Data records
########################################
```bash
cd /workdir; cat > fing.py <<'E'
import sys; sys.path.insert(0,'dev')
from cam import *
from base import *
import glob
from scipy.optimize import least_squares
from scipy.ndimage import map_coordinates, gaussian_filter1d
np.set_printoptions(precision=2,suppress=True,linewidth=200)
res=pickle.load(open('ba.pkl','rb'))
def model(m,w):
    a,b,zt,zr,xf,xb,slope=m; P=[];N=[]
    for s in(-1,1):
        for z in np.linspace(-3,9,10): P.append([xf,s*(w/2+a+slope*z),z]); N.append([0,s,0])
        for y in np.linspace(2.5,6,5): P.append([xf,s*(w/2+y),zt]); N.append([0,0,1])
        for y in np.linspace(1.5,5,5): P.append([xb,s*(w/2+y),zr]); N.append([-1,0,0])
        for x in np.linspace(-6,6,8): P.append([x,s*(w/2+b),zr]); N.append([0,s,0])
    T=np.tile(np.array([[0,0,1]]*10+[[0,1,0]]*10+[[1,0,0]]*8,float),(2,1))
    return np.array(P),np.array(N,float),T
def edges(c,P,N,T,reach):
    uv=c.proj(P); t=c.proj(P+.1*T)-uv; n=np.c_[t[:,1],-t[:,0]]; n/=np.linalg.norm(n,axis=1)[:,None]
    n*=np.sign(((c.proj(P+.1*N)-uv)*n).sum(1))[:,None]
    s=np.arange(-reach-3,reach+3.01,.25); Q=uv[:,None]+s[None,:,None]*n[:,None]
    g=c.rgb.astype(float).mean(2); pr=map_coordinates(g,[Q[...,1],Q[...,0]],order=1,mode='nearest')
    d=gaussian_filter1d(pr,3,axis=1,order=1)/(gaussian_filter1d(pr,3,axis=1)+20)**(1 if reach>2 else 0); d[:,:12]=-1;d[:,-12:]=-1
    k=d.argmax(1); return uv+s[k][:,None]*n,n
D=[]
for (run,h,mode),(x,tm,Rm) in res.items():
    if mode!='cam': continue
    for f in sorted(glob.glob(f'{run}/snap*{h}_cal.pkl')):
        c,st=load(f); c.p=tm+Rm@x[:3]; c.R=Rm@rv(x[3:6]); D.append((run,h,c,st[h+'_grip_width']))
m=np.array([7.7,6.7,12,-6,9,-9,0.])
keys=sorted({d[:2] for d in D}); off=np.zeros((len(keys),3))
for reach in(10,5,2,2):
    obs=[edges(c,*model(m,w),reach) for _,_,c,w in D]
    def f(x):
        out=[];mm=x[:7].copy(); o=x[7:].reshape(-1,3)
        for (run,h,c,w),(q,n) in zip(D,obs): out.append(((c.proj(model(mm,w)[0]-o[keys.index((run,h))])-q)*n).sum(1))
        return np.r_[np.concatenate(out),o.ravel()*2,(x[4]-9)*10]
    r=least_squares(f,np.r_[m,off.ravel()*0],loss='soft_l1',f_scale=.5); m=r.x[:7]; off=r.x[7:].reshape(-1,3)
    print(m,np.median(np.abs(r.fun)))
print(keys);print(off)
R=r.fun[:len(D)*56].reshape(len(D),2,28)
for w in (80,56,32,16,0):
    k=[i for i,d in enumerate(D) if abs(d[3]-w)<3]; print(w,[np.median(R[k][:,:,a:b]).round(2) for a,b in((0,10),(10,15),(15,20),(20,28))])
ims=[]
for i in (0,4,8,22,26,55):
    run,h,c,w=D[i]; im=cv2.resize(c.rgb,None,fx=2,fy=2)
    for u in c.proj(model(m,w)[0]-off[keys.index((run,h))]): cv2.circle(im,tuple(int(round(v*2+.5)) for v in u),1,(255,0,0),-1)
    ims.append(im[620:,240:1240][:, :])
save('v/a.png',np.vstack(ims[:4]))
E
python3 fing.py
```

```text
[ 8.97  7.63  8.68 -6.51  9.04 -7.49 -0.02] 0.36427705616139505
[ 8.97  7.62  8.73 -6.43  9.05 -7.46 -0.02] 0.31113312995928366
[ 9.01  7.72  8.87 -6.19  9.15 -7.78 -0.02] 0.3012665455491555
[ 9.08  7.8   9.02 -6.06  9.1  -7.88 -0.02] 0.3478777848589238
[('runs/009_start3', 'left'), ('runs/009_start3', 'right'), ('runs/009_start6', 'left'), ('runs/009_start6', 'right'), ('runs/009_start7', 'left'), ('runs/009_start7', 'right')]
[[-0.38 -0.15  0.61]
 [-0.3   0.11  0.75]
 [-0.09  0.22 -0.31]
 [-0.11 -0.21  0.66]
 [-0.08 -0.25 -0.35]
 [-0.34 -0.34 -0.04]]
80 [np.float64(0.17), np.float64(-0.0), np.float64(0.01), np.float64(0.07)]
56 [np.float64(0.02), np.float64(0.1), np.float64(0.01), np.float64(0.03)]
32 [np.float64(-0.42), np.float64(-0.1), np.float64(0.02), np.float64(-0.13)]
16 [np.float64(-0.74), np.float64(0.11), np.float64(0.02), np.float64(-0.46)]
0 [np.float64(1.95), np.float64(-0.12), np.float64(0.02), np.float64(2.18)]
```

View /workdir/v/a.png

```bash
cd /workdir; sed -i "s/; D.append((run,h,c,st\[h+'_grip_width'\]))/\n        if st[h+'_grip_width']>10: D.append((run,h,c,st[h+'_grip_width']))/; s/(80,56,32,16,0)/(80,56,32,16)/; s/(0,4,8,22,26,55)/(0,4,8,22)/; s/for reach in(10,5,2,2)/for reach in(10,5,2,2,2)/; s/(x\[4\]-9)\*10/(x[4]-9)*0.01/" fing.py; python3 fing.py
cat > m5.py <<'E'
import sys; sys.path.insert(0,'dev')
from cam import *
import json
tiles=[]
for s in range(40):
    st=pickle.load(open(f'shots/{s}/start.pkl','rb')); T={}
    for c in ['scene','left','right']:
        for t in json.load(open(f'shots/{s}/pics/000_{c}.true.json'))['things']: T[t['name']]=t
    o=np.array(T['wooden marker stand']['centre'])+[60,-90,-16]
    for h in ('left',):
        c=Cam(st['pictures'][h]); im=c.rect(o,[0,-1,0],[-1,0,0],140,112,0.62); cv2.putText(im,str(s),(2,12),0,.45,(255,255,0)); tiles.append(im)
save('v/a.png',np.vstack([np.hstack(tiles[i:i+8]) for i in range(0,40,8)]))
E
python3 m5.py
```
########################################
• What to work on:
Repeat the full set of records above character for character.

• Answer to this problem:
```bash
cd /workdir; cat > fing.py <<'E'
import sys; sys.path.insert(0,'dev')
from cam import *
from base import *
import glob
from scipy.optimize import least_squares
from scipy.ndimage import map_coordinates, gaussian_filter1d
np.set_printoptions(precision=2,suppress=True,linewidth=200)
res=pickle.load(open('ba.pkl','rb'))
def model(m,w):
    a,b,zt,zr,xf,xb,slope=m; P=[];N=[]
    for s in(-1,1):
        for z in np.linspace(-3,9,10): P.append([xf,s*(w/2+a+slope*z),z]); N.append([0,s,0])
        for y in np.linspace(2.5,6,5): P.append([xf,s*(w/2+y),zt]); N.append([0,0,1])
        for y in np.linspace(1.5,5,5): P.append([xb,s*(w/2+y),zr]); N.append([-1,0,0])
        for x in np.linspace(-6,6,8): P.append([x,s*(w/2+b),zr]); N.append([0,s,0])
    T=np.tile(np.array([[0,0,1]]*10+[[0,1,0]]*10+[[1,0,0]]*8,float),(2,1))
    return np.array(P),np.array(N,float),T
def edges(c,P,N,T,reach):
    uv=c.proj(P); t=c.proj(P+.1*T)-uv; n=np.c_[t[:,1],-t[:,0]]; n/=np.linalg.norm(n,axis=1)[:,None]
    n*=np.sign(((c.proj(P+.1*N)-uv)*n).sum(1))[:,None]
    s=np.arange(-reach-3,reach+3.01,.25); Q=uv[:,None]+s[None,:,None]*n[:,None]
    g=c.rgb.astype(float).mean(2); pr=map_coordinates(g,[Q[...,1],Q[...,0]],order=1,mode='nearest')
    d=gaussian_filter1d(pr,3,axis=1,order=1)/(gaussian_filter1d(pr,3,axis=1)+20)**(1 if reach>2 else 0); d[:,:12]=-1;d[:,-12:]=-1
    k=d.argmax(1); return uv+s[k][:,None]*n,n
D=[]
for (run,h,mode),(x,tm,Rm) in res.items():
    if mode!='cam': continue
    for f in sorted(glob.glob(f'{run}/snap*{h}_cal.pkl')):
        c,st=load(f); c.p=tm+Rm@x[:3]; c.R=Rm@rv(x[3:6]); D.append((run,h,c,st[h+'_grip_width']))
m=np.array([7.7,6.7,12,-6,9,-9,0.])
keys=sorted({d[:2] for d in D}); off=np.zeros((len(keys),3))
for reach in(10,5,2,2):
    obs=[edges(c,*model(m,w),reach) for _,_,c,w in D]
    def f(x):
        out=[];mm=x[:7].copy(); o=x[7:].reshape(-1,3)
        for (run,h,c,w),(q,n) in zip(D,obs): out.append(((c.proj(model(mm,w)[0]-o[keys.index((run,h))])-q)*n).sum(1))
        return np.r_[np.concatenate(out),o.ravel()*2,(x[4]-9)*10]
    r=least_squares(f,np.r_[m,off.ravel()*0],loss='soft_l1',f_scale=.5); m=r.x[:7]; off=r.x[7:].reshape(-1,3)
    print(m,np.median(np.abs(r.fun)))
print(keys);print(off)
R=r.fun[:len(D)*56].reshape(len(D),2,28)
for w in (80,56,32,16,0):
    k=[i for i,d in enumerate(D) if abs(d[3]-w)<3]; print(w,[np.median(R[k][:,:,a:b]).round(2) for a,b in((0,10),(10,15),(15,20),(20,28))])
ims=[]
for i in (0,4,8,22,26,55):
    run,h,c,w=D[i]; im=cv2.resize(c.rgb,None,fx=2,fy=2)
    for u in c.proj(model(m,w)[0]-off[keys.index((run,h))]): cv2.circle(im,tuple(int(round(v*2+.5)) for v in u),1,(255,0,0),-1)
    ims.append(im[620:,240:1240][:, :])
save('v/a.png',np.vstack(ims[:4]))
E
python3 fing.py
```

```text
[ 8.97  7.63  8.68 -6.51  9.04 -7.49 -0.02] 0.36427705616139505
[ 8.97  7.62  8.73 -6.43  9.05 -7.46 -0.02] 0.31113312995928366
[ 9.01  7.72  8.87 -6.19  9.15 -7.78 -0.02] 0.3012665455491555
[ 9.08  7.8   9.02 -6.06  9.1  -7.88 -0.02] 0.3478777848589238
[('runs/009_start3', 'left'), ('runs/009_start3', 'right'), ('runs/009_start6', 'left'), ('runs/009_start6', 'right'), ('runs/009_start7', 'left'), ('runs/009_start7', 'right')]
[[-0.38 -0.15  0.61]
 [-0.3   0.11  0.75]
 [-0.09  0.22 -0.31]
 [-0.11 -0.21  0.66]
 [-0.08 -0.25 -0.35]
 [-0.34 -0.34 -0.04]]
80 [np.float64(0.17), np.float64(-0.0), np.float64(0.01), np.float64(0.07)]
56 [np.float64(0.02), np.float64(0.1), np.float64(0.01), np.float64(0.03)]
32 [np.float64(-0.42), np.float64(-0.1), np.float64(0.02), np.float64(-0.13)]
16 [np.float64(-0.74), np.float64(0.11), np.float64(0.02), np.float64(-0.46)]
0 [np.float64(1.95), np.float64(-0.12), np.float64(0.02), np.float64(2.18)]
```

View /workdir/v/a.png

```bash
cd /workdir; sed -i "s/; D.append((run,h,c,st\[h+'_grip_width'\]))/\n        if st[h+'_grip_width']>10: D.append((run,h,c,st[h+'_grip_width']))/; s/(80,56,32,16,0)/(80,56,32,16)/; s/(0,4,8,22,26,55)/(0,4,8,22)/; s/for reach in(10,5,2,2)/for reach in(10,5,2,2,2)/; s/(x\[4\]-9)\*10/(x[4]-9)*0.01/" fing.py; python3 fing.py
cat > m5.py <<'E'
import sys; sys.path.insert(0,'dev')
from cam import *
import json
tiles=[]
for s in range(40):
    st=pickle.load(open(f'shots/{s}/start.pkl','rb')); T={}
    for c in ['scene','left','right']:
        for t in json.load(open(f'shots/{s}/pics/000_{c}.true.json'))['things']: T[t['name']]=t
    o=np.array(T['wooden marker stand']['centre'])+[60,-90,-16]
    for h in ('left',):
        c=Cam(st['pictures'][h]); im=c.rect(o,[0,-1,0],[-1,0,0],140,112,0.62); cv2.putText(im,str(s),(2,12),0,.45,(255,255,0)); tiles.append(im)
save('v/a.png',np.vstack([np.hstack(tiles[i:i+8]) for i in range(0,40,8)]))
E
python3 m5.py
```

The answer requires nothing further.